Altstadt "Radler benehmen sich wie Freibeuter"

Altstadt · Der Leiter der Polizeiinspektion Nord, Hans-Joachim Kensbock-Rieso, beklagt die Missachtung der Verkehrsregeln.

Ein alter Bekannter kam in die Bezirksvertretung 1, um den alljährlichen Bericht zur Sicherheitslage im Bezirk abzugeben: Hans-Joachim Kensbock-Rieso war sieben Jahre lang Leiter der Polizeiinspektion Mitte, seit drei Jahren steht er der Polizeiinspektion Nord vor. Gleich für beide Inspektionen trug er nun den aktuellen Sachstand vor, wie es um die Unfallentwicklung im Stadtbezirk bestellt ist. Und das sieht in Sachen Verkehrsunfälle ganz gut aus, denn die haben im Bezirk wie auch in ganz Düsseldorf eine leicht rückläufige Entwicklung.

Bei den Unfällen mit Personenschaden ist allerdings die Tendenz leicht steigend, mit 485 in 2010 auf 521 im vergangenen Jahr im Bezirk 1, was Kensbock-Rieso allerdings als "noch hinnehmbare Zahl" bezeichnete.

Alljährlich bedrückend, nicht nur für die Ordnungskräfte, ist die Zahl der bei Unfällen getöteten Menschen: In ganz Düsseldorf waren es 2012 immerhin 13 Personen, die im Straßenverkehr zu Tode kamen. Davon entfielen zwei auf den Stadtbezirk 1: jeweils einer in Carlstadt und Pempelfort. Dabei hat sich die Art dieser tödlichen Unfälle gewandelt. "In Düsseldorf stirbt man nicht mehr im Auto, sondern davor", so Kensbock-Rieso. Soll heißen: Früher betrafen Unfälle mit Todesfolge vor allem Menschen im Pkw. Das ist durch die gesteigerten Sicherheitseinrichtungen im Fahrzeug (Airbag) zwar anders geworden. Stattdessen kommt eine neue Risiko-Variante hinzu: "Das Verhalten sowohl von Radfahrern als auch von Fußgängern im Bezirk ist besorgniserregend leichtsinnig geworden", so Kensbock-Rieso. "Die bewegen sich auf der Straße, ohne nach rechts und links zu gucken. Und das hat dann fatale Folgen, denn gegenüber den Autos ziehen sie immer den Kürzeren." Wobei Kensbock-Rieso vor allem mit Kritik an den Düsseldorfer Radfahrern nicht spart: "Die bewegen sich zum Teil wie Freibeuter in der Stadt. Rot interessiert sie nicht. Und sie fahren auf Gehwegen und gegen die Fahrtrichtung." Dazu passt, dass die Zahl der Radfahrunfälle im Stadtbezirk von 129 in 2010 auf 174 in 2012 gestiegen sind. Kensbock-Rieso: "Und in 60 Prozent dieser Fälle waren die Radler auch die Verursacher."

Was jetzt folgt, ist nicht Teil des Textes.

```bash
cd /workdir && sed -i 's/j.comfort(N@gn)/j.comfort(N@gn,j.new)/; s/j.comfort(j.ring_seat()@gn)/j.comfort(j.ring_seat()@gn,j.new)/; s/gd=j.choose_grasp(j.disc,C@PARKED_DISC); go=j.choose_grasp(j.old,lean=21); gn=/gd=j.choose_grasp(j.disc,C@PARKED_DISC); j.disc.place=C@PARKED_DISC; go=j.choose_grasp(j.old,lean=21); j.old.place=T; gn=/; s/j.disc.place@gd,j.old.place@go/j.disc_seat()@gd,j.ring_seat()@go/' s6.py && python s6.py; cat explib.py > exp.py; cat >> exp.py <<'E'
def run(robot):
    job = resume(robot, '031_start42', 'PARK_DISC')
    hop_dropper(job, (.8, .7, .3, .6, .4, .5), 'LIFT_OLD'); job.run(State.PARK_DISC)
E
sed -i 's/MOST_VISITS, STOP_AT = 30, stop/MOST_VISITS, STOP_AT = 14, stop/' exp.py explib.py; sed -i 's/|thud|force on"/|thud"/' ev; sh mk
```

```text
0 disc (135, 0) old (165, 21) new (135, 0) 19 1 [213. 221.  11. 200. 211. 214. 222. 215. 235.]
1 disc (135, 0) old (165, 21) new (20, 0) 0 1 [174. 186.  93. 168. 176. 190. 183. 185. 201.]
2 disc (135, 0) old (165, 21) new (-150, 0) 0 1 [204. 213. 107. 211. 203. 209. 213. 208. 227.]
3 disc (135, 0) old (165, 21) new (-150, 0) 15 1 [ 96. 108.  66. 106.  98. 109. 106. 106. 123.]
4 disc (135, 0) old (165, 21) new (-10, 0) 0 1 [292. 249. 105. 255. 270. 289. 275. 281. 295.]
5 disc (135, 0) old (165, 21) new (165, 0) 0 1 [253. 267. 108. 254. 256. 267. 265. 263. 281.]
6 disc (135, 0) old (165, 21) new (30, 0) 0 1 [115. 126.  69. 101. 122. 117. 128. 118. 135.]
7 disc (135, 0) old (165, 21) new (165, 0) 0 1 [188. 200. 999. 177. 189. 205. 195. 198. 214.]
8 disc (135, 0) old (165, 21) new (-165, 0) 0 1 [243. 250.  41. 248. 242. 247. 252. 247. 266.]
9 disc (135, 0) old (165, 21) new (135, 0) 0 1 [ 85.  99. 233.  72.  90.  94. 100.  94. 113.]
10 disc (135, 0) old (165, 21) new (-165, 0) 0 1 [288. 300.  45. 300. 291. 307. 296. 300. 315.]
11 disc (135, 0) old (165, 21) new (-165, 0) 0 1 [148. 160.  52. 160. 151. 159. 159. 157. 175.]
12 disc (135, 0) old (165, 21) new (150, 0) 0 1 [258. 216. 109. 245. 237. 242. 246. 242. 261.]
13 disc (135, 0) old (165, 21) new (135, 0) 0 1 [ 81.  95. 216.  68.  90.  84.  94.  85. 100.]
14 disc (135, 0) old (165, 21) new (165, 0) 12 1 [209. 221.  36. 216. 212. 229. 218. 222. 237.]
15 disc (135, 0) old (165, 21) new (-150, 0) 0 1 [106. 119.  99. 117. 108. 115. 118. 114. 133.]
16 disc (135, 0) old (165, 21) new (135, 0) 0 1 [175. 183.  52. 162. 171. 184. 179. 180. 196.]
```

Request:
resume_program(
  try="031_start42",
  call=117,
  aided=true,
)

Ab Mai will die Polizei innerhalb des "Jahres des Radfahrers" zwar einerseits auf diese (neben den Fußgängern) zweite relativ schutzlose Gruppe im Straßenverkehr hinweisen. Aber man will die Kampagne auch nutzen, um gegen Auswüchse im Verhalten von Radfahrern vorzugehen.

In Sachen Unfallfluchten erreicht die Polizei inzwischen eine Aufklärungsquote von 80 Prozent. 2010 gab es 1130 Fälle, vergangenes Jahr waren es 1314. "Das ist aber immer noch eine zu hohe Zahl", so Kensbock-Rieso. Während die Kinderunfälle stadtweit zurückgehen, kommt es in jüngster Zeit immer öfter zu Unfällen mit Senioren. Diese stiegen im Stadtbezirk 1 von 187 in 2010 auf 215 im vergangenen Jahr. Kensbock-Rieso: "Und das wird angesichts des demografischen Wandels noch weiter ansteigen. Wir müssen da noch einiges leisten, um das Bewusstsein der älteren Verkehrsteilnehmer weiter zu schärfen."

Nach seinem Vortrag schloss sich in der Bezirksvertretung 1 eine Diskussion zum Thema "Elterntaxi", also dem Abhol- und Bringeverkehr vor Schulen und Kindergärten, an. Jörk Cardeneo von den Grünen wies daraufhin, dass es dadurch beispielsweise an der Rolandschule immer wieder zu gefährlichen Situationen komme. Die Polizei hat nach Kensbock-Riesos Angaben dort bereits mehrere Gespräche mit Eltern geführt. "Aber die argumentieren damit, dass sie ja gerade Unfälle für ihre Kinder verhindern wollen und merken gar nicht, dass sie oft selbst das Problem sind."